Ah, the joys of “alternative” pop/rock. The endless counting off of variations on what remains, really, less than a handful of themes. The reason why peoples musical tastes seem to fossilize as they get older (pass me the Stephen Duffy mix tape and Breakfast Club soundtrack, please) is that only as you get older do you realize the basic truth of the famous remark, “there is nothing new under the sun.” Only shades. Some are darker, some are lighter, but none of it—or at best, very little—is new. The biggest hits of today are, with the benefit of experience, merely this years model. All of the above is not said to discount that there is fine work being done today that means as much to it’s presumed target demographic as my favorites did and do to me, I assume it does. All of the above is said as preamble to the statement that Paxton’s Ginger’s Dish four-song EP does as much for it’s genre as many, but less than some. Paxton’s melodies are his strongest suit, the hooks do not sledgehammer their way into your brain but will pop up in it again after listening to the EP a few times. The musicianship is competent if uninspiring. But now we come to the lyrics. Oh dear. The following is a sample lyric, from the song “A Little Better”: “Yesterday you pissed on me / Tomorrow you’ll be history / The rest is just a mystery / Oh, yeaaaah!”
Not since Cole Porter or perhaps Gershwin have I seen such…okay, yes, I’m kidding. Paxton is to good lyrics what Rosie O’Donnell is to good taste and refinement. The occasional oh-so clever lines jump out in contrast to the others, but even they are mostly on the wisdom level of bumper stickers combined with pop-culture references, such as this from “What’s it like to be you?”: “This is not a dress rehearsal / Life’s not a Gap commercial!”

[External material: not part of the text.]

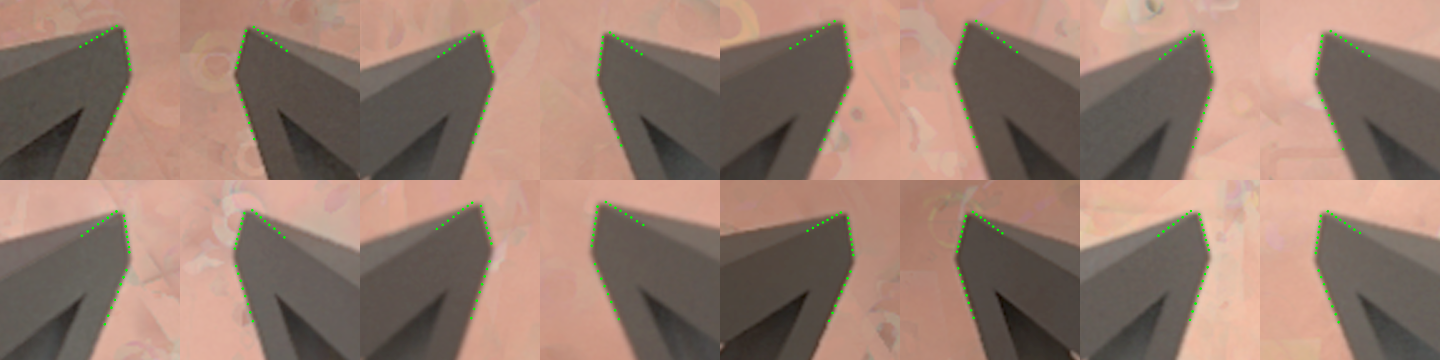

Paxton and others like him also ought to pin a note to their wall reminding themselves to be cautious in directly invoking the Beatles. Weary as I am of the Hollywood-style deification of the lads of Liverpool, the fact remains they were one of the few times there was something new under the sun. And if all you can do is appropriate a line of theirs for your own—the opening line of “Norwegian Wood” slips into “How The Love Turns Around” here—and follow it with a guttural shout, well all I can do is wince at your affectation.
You can live without this EP. There are better ways to spend your money this month.